There even seems to be a visual allusion with regards to her melancholy and aloof nature, as she resembles one of the most iconic figures of Victorian loneliness, mystery and the macabre, Emily Dickinson. An epitaph for some of the crueler characters in Jenny Finn would be Dickinson’s, “Drowning is not so pitiful/As the attempt to rise…”

Ultimately, there’s a pleasing, puzzling mystery to young Jenny’s unfortunate interactions with humanity. Her outer monstrosity highlights the monstrous behaviour of the people surrounding her. Like the best monster stories, this resonates with the notion of monsters as representations of human psychological conflicts.

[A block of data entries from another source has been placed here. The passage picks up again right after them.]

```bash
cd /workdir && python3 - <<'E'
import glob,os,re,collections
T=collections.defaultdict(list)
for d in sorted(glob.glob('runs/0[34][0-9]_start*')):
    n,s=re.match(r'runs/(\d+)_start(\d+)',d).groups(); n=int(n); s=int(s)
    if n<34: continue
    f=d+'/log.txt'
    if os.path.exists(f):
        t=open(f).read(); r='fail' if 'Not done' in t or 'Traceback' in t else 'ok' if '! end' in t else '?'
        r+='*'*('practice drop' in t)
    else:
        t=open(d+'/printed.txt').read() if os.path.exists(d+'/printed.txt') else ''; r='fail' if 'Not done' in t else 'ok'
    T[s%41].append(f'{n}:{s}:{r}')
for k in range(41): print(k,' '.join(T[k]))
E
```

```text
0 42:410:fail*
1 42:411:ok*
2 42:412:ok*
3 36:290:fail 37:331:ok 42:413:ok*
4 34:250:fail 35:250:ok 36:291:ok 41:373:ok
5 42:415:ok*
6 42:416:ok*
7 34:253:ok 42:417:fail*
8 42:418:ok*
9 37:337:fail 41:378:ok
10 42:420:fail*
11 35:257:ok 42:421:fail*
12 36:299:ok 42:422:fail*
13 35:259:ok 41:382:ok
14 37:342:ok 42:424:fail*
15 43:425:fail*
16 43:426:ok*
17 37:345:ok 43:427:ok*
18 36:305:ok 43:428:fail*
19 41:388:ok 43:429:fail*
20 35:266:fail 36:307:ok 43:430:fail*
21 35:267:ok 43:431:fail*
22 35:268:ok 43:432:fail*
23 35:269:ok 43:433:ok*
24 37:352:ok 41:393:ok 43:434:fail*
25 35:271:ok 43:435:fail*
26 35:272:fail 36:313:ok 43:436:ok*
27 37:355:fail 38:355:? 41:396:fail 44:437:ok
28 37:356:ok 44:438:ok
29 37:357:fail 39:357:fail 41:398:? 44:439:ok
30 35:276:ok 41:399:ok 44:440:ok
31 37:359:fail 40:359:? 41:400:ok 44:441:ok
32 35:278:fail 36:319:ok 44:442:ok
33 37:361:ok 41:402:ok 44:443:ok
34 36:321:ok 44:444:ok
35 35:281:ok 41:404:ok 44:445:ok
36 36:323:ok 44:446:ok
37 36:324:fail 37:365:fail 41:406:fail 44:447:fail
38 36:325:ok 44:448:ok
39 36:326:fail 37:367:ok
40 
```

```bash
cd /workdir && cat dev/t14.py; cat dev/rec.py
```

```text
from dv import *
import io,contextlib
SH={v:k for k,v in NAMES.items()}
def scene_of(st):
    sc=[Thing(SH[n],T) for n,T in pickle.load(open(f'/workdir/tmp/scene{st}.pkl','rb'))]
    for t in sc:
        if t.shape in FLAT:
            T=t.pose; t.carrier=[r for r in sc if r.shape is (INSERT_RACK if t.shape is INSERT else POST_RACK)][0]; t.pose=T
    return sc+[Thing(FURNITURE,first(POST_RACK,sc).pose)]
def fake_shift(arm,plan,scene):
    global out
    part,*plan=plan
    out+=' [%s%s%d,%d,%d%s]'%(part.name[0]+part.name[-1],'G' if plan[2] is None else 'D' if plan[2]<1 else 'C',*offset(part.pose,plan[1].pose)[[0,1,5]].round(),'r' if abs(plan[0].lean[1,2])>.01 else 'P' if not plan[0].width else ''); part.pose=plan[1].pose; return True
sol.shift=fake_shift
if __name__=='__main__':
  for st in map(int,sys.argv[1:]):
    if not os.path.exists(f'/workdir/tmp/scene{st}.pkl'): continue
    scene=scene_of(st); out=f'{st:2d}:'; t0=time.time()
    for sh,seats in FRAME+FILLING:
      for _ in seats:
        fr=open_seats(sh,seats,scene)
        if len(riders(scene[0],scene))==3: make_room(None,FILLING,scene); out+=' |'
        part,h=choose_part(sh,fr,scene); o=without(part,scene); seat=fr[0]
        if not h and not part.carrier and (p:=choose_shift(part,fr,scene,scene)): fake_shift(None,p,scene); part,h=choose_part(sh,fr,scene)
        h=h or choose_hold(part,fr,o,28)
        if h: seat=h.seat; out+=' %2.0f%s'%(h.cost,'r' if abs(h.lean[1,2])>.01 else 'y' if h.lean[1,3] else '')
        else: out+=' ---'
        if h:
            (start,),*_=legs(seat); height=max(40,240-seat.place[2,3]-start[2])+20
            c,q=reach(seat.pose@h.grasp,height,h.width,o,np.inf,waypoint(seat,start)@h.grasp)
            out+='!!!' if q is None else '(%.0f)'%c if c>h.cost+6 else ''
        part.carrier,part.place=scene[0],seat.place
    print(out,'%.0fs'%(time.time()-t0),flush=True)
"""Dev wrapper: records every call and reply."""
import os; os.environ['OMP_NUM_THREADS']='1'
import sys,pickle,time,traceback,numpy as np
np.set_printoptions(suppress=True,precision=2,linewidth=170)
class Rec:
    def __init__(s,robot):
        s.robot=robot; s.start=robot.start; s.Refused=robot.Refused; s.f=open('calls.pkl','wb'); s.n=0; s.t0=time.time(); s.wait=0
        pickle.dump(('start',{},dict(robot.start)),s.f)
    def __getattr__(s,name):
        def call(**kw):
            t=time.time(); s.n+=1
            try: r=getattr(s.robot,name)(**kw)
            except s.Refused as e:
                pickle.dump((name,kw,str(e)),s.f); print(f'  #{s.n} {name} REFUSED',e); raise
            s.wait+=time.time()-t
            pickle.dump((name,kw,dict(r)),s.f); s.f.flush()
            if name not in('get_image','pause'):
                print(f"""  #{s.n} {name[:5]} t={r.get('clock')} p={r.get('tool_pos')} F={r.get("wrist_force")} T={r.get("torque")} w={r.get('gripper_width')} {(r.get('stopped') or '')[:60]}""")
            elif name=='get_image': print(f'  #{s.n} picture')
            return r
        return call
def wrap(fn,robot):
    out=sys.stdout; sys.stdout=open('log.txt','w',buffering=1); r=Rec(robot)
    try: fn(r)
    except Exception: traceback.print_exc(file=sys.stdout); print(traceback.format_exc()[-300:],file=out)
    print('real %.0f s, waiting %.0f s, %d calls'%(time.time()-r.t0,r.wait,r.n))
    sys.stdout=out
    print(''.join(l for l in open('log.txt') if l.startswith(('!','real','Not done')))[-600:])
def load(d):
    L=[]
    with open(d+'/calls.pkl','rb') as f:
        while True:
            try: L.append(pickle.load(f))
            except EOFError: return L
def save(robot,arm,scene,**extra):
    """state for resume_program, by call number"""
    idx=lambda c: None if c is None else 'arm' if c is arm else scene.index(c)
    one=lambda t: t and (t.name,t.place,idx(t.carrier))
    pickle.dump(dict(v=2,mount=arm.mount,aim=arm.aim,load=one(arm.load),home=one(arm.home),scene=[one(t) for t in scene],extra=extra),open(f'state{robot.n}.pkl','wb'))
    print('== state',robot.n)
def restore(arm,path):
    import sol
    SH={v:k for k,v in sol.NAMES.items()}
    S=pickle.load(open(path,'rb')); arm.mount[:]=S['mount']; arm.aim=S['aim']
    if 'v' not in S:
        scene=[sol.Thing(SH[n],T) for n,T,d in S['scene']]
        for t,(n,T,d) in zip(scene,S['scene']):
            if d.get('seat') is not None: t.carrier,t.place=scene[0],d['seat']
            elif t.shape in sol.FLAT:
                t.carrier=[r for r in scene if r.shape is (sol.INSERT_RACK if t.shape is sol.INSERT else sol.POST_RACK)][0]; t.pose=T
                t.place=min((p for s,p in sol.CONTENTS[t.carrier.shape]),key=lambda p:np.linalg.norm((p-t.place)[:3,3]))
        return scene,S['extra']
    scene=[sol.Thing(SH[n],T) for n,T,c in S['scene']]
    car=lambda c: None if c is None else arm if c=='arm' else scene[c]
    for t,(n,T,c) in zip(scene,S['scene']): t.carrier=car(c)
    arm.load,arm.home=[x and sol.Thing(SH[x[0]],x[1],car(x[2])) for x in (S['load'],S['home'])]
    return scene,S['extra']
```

“Promiscuously combining incongruent organic elements, the monster also unifies the moral opposites that comprise human comprehension,” writes anthropologist David D. Gilmore in Monsters: Evil Beings, Mythical Beasts, and All Manner of Imaginary Terrors. “Ugly and malevolent, the monster is demonic of course, but it is also paradoxically divine; in its mystery and power, god-like and unfathomable, an object of reverence, and of admiration–even of identification–as well as of fear and loathing.”